In the U.S., government leaders have seemingly abandoned forward thinking messaging on climate change. Traveling to Singapore for Ecosperity, the closest thing the country has to a climate week, felt like going back in time. Business and finance leaders spoke vocally about their investments in emissions reduction, government officials touted climate policy efforts, and scientists urged action to prevent the worst effects of rising global temperatures.
But it also felt like a glimpse into a possible future. Nascent financing models, including carbon markets, are being scaled to fund the transition, helping unleash on-the-ground investment in clean technologies. And new methods of adaptation are eagerly being adopted as the effects of climate change are already affecting lives and livelihoods. Critically, the moralizing over climate change is gone. Instead, the conversation here sounds much more pragmatic.
The war in the Gulf “makes the case for renewable energy even stronger, not just as a climate solution, but as a pathway to greater energy security, resilience, and long-term strategic competitiveness,” Dilhan Pillay, the CEO of Temasek Holdings, Singapore’s state-owned investment firm, told Ecosperity attendees.

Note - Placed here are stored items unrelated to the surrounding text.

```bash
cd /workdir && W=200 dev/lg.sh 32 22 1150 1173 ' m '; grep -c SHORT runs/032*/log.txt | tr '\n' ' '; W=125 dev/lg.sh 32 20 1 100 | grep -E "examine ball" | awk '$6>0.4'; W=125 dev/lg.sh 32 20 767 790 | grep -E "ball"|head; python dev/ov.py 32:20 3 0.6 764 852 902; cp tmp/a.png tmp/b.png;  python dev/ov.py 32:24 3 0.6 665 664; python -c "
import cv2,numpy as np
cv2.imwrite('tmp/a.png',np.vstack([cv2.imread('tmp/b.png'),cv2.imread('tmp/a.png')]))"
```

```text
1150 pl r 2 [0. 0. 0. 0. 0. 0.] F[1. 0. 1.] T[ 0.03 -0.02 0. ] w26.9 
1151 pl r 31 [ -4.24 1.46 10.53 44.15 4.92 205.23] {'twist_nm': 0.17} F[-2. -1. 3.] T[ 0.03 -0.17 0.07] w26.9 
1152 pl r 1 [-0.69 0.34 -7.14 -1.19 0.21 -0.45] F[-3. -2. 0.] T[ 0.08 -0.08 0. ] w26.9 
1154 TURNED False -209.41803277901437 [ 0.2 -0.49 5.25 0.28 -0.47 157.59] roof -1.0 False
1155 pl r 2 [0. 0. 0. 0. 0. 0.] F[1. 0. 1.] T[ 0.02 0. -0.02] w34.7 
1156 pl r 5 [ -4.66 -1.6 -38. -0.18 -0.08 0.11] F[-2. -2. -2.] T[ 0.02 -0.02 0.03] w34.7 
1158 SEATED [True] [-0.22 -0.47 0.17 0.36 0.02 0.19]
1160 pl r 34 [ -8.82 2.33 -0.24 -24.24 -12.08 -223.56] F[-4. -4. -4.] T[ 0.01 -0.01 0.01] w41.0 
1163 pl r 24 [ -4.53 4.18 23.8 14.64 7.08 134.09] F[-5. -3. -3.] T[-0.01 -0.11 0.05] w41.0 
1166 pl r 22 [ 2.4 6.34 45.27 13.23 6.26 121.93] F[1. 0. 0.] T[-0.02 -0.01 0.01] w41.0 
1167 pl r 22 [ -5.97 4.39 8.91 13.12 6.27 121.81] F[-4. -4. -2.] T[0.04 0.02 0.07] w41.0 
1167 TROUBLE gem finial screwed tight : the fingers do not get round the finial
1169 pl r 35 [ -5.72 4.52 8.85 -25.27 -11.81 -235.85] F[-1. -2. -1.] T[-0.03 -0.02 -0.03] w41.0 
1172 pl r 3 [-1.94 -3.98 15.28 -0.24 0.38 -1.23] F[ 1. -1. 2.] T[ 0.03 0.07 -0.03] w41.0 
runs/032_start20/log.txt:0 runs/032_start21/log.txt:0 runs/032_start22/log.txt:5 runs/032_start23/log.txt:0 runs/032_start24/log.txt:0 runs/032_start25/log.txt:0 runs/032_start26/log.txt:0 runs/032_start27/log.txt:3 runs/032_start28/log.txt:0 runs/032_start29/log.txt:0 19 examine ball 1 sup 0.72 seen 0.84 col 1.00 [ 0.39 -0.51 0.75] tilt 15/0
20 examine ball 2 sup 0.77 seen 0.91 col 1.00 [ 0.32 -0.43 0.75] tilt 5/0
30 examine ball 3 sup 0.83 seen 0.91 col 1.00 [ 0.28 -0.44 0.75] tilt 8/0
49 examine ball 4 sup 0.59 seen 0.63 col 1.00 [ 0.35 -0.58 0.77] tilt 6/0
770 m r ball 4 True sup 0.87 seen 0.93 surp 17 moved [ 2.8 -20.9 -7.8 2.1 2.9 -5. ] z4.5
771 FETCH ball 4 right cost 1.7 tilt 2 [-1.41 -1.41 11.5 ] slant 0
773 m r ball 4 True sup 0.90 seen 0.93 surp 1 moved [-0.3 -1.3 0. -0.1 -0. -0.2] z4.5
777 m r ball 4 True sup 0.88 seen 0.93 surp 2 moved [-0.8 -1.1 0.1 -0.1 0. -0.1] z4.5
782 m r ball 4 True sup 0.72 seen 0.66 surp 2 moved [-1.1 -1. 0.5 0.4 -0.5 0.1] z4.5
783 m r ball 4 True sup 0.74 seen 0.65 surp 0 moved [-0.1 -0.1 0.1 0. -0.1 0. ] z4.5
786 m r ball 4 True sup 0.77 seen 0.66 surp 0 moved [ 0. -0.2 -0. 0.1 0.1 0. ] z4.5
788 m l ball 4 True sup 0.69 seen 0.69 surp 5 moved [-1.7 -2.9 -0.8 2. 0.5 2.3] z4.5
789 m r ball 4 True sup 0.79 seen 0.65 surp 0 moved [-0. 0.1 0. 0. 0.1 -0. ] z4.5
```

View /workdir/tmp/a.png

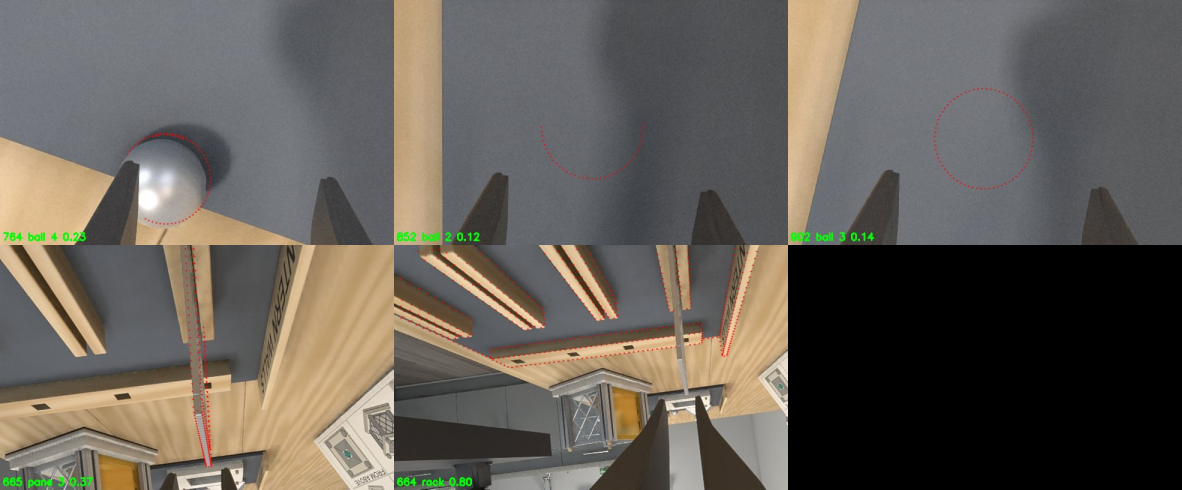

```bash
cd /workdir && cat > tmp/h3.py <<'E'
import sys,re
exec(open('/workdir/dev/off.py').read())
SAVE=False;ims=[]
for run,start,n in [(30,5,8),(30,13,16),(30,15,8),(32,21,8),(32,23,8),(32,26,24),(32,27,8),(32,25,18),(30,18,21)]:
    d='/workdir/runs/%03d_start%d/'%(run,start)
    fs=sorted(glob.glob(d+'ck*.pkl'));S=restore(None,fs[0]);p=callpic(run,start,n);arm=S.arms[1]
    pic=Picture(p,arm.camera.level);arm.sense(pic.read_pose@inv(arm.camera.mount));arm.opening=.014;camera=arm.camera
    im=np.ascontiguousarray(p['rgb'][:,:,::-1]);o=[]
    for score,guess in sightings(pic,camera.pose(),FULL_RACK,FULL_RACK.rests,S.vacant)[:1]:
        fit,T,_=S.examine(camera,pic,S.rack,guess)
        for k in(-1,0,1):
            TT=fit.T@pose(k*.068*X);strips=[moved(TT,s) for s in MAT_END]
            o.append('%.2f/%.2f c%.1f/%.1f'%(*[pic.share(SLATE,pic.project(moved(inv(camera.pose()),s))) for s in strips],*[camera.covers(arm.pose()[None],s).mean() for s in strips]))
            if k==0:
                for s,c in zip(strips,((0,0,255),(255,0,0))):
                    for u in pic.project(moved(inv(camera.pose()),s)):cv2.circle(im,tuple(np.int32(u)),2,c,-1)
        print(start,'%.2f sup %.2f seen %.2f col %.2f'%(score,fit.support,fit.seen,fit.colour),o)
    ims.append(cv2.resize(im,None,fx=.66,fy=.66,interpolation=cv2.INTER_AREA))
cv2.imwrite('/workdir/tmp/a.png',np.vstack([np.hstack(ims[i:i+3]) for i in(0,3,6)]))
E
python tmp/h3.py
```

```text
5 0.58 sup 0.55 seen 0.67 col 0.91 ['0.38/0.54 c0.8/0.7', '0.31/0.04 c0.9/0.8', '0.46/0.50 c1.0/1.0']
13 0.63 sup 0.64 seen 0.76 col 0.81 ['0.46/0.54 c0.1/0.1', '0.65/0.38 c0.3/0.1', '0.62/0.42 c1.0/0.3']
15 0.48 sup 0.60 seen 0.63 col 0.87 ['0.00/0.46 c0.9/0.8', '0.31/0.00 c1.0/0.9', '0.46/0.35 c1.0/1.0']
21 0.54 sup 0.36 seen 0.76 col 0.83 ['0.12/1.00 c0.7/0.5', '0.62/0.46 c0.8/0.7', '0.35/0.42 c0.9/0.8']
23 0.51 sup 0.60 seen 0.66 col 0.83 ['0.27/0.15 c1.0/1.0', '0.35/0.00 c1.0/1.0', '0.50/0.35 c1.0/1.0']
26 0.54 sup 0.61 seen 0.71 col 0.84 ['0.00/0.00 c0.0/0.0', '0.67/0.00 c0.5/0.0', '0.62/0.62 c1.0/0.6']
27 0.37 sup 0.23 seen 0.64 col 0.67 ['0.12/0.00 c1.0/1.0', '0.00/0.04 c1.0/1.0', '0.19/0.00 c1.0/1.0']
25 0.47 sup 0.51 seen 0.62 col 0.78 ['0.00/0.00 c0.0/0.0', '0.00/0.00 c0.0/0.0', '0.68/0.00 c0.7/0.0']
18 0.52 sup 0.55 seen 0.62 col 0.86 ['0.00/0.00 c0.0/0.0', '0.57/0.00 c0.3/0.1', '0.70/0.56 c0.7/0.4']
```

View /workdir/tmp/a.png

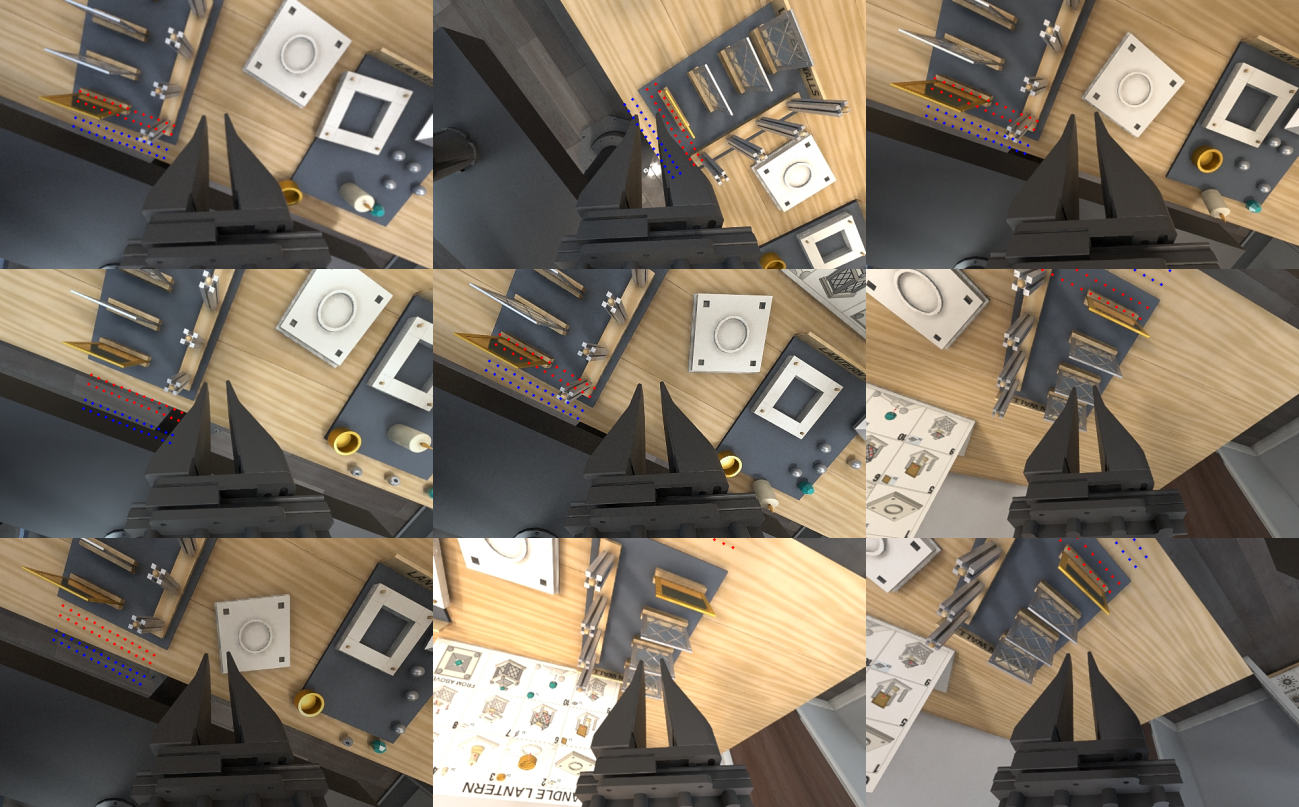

Singapore—and the broader region—have in some ways been forced into this more proactive position. Climate effects, namely heat and sea level rise, are hitting Southeast Asia hard, as is the energy crisis prompted by war in Iran that has led to fuel shortages in the region. But Singapore’s approach is also strategic. The country developed into the economic powerhouse that it is today with strategic investment and planning. While the rest of the world waffles…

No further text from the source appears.